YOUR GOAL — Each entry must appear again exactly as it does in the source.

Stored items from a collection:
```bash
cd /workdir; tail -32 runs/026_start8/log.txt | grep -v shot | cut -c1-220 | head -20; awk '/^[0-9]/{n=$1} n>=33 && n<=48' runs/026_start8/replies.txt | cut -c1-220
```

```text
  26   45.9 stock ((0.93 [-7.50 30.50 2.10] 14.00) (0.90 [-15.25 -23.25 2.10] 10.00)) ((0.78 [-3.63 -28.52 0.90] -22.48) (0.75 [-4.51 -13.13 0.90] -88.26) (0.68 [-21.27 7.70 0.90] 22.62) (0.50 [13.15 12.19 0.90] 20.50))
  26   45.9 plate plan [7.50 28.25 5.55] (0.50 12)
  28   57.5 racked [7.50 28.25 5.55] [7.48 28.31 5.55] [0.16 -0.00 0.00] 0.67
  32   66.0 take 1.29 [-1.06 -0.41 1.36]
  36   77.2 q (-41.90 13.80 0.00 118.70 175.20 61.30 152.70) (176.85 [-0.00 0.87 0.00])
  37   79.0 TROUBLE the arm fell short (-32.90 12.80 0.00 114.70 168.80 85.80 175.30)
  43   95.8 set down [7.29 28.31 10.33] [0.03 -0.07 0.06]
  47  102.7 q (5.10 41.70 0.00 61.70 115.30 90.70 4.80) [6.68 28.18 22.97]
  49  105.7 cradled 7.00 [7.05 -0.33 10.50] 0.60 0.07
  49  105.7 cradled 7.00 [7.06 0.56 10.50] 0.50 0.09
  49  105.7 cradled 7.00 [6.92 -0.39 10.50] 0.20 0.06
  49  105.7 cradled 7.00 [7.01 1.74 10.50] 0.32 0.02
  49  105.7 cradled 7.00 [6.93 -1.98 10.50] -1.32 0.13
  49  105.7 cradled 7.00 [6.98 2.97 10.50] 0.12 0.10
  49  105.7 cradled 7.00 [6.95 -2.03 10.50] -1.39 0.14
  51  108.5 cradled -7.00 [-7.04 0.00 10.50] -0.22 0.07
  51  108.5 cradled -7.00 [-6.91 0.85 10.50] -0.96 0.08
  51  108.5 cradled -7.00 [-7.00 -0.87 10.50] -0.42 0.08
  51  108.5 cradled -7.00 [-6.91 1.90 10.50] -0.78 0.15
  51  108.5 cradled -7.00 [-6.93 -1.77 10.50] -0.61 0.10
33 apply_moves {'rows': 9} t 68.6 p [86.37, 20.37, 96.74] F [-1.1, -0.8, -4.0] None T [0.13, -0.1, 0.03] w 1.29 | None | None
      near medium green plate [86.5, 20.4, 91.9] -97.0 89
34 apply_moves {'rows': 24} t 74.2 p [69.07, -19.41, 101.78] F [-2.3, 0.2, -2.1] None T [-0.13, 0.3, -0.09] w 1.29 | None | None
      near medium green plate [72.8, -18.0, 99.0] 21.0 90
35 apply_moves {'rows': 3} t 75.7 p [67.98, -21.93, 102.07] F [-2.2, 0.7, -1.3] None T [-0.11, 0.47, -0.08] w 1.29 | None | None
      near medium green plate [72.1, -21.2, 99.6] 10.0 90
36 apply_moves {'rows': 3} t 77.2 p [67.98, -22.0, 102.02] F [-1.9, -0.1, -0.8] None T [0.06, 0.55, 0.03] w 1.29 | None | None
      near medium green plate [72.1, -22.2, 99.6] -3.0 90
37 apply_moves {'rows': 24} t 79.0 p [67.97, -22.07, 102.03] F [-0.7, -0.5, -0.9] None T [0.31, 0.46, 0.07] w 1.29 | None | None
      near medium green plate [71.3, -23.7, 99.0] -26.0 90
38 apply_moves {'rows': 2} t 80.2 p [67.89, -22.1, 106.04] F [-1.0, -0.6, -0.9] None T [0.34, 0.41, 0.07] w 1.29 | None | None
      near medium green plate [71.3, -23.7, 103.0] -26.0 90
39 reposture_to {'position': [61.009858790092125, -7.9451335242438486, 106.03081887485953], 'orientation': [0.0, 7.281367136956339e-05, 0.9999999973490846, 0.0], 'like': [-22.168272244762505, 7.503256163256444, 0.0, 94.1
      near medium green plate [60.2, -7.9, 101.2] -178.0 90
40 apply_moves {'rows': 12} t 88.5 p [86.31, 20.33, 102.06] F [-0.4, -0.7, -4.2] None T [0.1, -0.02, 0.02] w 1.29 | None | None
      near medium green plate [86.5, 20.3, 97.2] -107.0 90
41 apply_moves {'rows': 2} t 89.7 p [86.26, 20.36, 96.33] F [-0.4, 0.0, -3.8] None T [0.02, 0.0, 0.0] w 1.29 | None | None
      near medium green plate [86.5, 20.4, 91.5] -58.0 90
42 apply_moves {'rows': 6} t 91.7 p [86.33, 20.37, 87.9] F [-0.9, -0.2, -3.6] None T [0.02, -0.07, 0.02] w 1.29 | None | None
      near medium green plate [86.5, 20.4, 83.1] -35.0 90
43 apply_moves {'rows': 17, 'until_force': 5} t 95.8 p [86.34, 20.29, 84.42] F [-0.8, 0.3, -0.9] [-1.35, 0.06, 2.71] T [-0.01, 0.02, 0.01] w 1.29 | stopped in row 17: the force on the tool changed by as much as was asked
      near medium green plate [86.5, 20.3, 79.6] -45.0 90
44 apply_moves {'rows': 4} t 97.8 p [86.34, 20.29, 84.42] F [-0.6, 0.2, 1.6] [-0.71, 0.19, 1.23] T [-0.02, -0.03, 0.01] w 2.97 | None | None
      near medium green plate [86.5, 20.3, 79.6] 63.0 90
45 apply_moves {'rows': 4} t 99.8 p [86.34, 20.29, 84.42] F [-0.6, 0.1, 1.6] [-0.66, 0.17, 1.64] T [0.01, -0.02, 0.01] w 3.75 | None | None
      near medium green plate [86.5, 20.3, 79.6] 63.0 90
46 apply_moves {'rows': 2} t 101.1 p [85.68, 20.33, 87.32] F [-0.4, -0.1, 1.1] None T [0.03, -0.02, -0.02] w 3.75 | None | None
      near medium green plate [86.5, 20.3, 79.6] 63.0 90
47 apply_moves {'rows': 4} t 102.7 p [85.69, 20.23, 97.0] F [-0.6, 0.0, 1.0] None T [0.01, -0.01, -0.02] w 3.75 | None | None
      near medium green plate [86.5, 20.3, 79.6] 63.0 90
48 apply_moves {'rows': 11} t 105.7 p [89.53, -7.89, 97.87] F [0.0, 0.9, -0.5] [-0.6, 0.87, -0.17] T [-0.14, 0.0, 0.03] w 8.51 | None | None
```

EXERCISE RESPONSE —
```bash
cd /workdir; tail -32 runs/026_start8/log.txt | grep -v shot | cut -c1-220 | head -20; awk '/^[0-9]/{n=$1} n>=33 && n<=48' runs/026_start8/replies.txt | cut -c1-220
```

```text
  26   45.9 stock ((0.93 [-7.50 30.50 2.10] 14.00) (0.90 [-15.25 -23.25 2.10] 10.00)) ((0.78 [-3.63 -28.52 0.90] -22.48) (0.75 [-4.51 -13.13 0.90] -88.26) (0.68 [-21.27 7.70 0.90] 22.62) (0.50 [13.15 12.19 0.90] 20.50))
  26   45.9 plate plan [7.50 28.25 5.55] (0.50 12)
  28   57.5 racked [7.50 28.25 5.55] [7.48 28.31 5.55] [0.16 -0.00 0.00] 0.67
  32   66.0 take 1.29 [-1.06 -0.41 1.36]
  36   77.2 q (-41.90 13.80 0.00 118.70 175.20 61.30 152.70) (176.85 [-0.00 0.87 0.00])
  37   79.0 TROUBLE the arm fell short (-32.90 12.80 0.00 114.70 168.80 85.80 175.30)
  43   95.8 set down [7.29 28.31 10.33] [0.03 -0.07 0.06]
  47  102.7 q (5.10 41.70 0.00 61.70 115.30 90.70 4.80) [6.68 28.18 22.97]
  49  105.7 cradled 7.00 [7.05 -0.33 10.50] 0.60 0.07
  49  105.7 cradled 7.00 [7.06 0.56 10.50] 0.50 0.09
  49  105.7 cradled 7.00 [6.92 -0.39 10.50] 0.20 0.06
  49  105.7 cradled 7.00 [7.01 1.74 10.50] 0.32 0.02
  49  105.7 cradled 7.00 [6.93 -1.98 10.50] -1.32 0.13
  49  105.7 cradled 7.00 [6.98 2.97 10.50] 0.12 0.10
  49  105.7 cradled 7.00 [6.95 -2.03 10.50] -1.39 0.14
  51  108.5 cradled -7.00 [-7.04 0.00 10.50] -0.22 0.07
  51  108.5 cradled -7.00 [-6.91 0.85 10.50] -0.96 0.08
  51  108.5 cradled -7.00 [-7.00 -0.87 10.50] -0.42 0.08
  51  108.5 cradled -7.00 [-6.91 1.90 10.50] -0.78 0.15
  51  108.5 cradled -7.00 [-6.93 -1.77 10.50] -0.61 0.10
33 apply_moves {'rows': 9} t 68.6 p [86.37, 20.37, 96.74] F [-1.1, -0.8, -4.0] None T [0.13, -0.1, 0.03] w 1.29 | None | None
      near medium green plate [86.5, 20.4, 91.9] -97.0 89
34 apply_moves {'rows': 24} t 74.2 p [69.07, -19.41, 101.78] F [-2.3, 0.2, -2.1] None T [-0.13, 0.3, -0.09] w 1.29 | None | None
      near medium green plate [72.8, -18.0, 99.0] 21.0 90
35 apply_moves {'rows': 3} t 75.7 p [67.98, -21.93, 102.07] F [-2.2, 0.7, -1.3] None T [-0.11, 0.47, -0.08] w 1.29 | None | None
      near medium green plate [72.1, -21.2, 99.6] 10.0 90
36 apply_moves {'rows': 3} t 77.2 p [67.98, -22.0, 102.02] F [-1.9, -0.1, -0.8] None T [0.06, 0.55, 0.03] w 1.29 | None | None
      near medium green plate [72.1, -22.2, 99.6] -3.0 90
37 apply_moves {'rows': 24} t 79.0 p [67.97, -22.07, 102.03] F [-0.7, -0.5, -0.9] None T [0.31, 0.46, 0.07] w 1.29 | None | None
      near medium green plate [71.3, -23.7, 99.0] -26.0 90
38 apply_moves {'rows': 2} t 80.2 p [67.89, -22.1, 106.04] F [-1.0, -0.6, -0.9] None T [0.34, 0.41, 0.07] w 1.29 | None | None
      near medium green plate [71.3, -23.7, 103.0] -26.0 90
39 reposture_to {'position': [61.009858790092125, -7.9451335242438486, 106.03081887485953], 'orientation': [0.0, 7.281367136956339e-05, 0.9999999973490846, 0.0], 'like': [-22.168272244762505, 7.503256163256444, 0.0, 94.1
      near medium green plate [60.2, -7.9, 101.2] -178.0 90
40 apply_moves {'rows': 12} t 88.5 p [86.31, 20.33, 102.06] F [-0.4, -0.7, -4.2] None T [0.1, -0.02, 0.02] w 1.29 | None | None
      near medium green plate [86.5, 20.3, 97.2] -107.0 90
41 apply_moves {'rows': 2} t 89.7 p [86.26, 20.36, 96.33] F [-0.4, 0.0, -3.8] None T [0.02, 0.0, 0.0] w 1.29 | None | None
      near medium green plate [86.5, 20.4, 91.5] -58.0 90
42 apply_moves {'rows': 6} t 91.7 p [86.33, 20.37, 87.9] F [-0.9, -0.2, -3.6] None T [0.02, -0.07, 0.02] w 1.29 | None | None
      near medium green plate [86.5, 20.4, 83.1] -35.0 90
43 apply_moves {'rows': 17, 'until_force': 5} t 95.8 p [86.34, 20.29, 84.42] F [-0.8, 0.3, -0.9] [-1.35, 0.06, 2.71] T [-0.01, 0.02, 0.01] w 1.29 | stopped in row 17: the force on the tool changed by as much as was asked
      near medium green plate [86.5, 20.3, 79.6] -45.0 90
44 apply_moves {'rows': 4} t 97.8 p [86.34, 20.29, 84.42] F [-0.6, 0.2, 1.6] [-0.71, 0.19, 1.23] T [-0.02, -0.03, 0.01] w 2.97 | None | None
      near medium green plate [86.5, 20.3, 79.6] 63.0 90
45 apply_moves {'rows': 4} t 99.8 p [86.34, 20.29, 84.42] F [-0.6, 0.1, 1.6] [-0.66, 0.17, 1.64] T [0.01, -0.02, 0.01] w 3.75 | None | None
      near medium green plate [86.5, 20.3, 79.6] 63.0 90
46 apply_moves {'rows': 2} t 101.1 p [85.68, 20.33, 87.32] F [-0.4, -0.1, 1.1] None T [0.03, -0.02, -0.02] w 3.75 | None | None
      near medium green plate [86.5, 20.3, 79.6] 63.0 90
47 apply_moves {'rows': 4} t 102.7 p [85.69, 20.23, 97.0] F [-0.6, 0.0, 1.0] None T [0.01, -0.01, -0.02] w 3.75 | None | None
      near medium green plate [86.5, 20.3, 79.6] 63.0 90
48 apply_moves {'rows': 11} t 105.7 p [89.53, -7.89, 97.87] F [0.0, 0.9, -0.5] [-0.6, 0.87, -0.17] T [-0.14, 0.0, 0.03] w 8.51 | None | None
```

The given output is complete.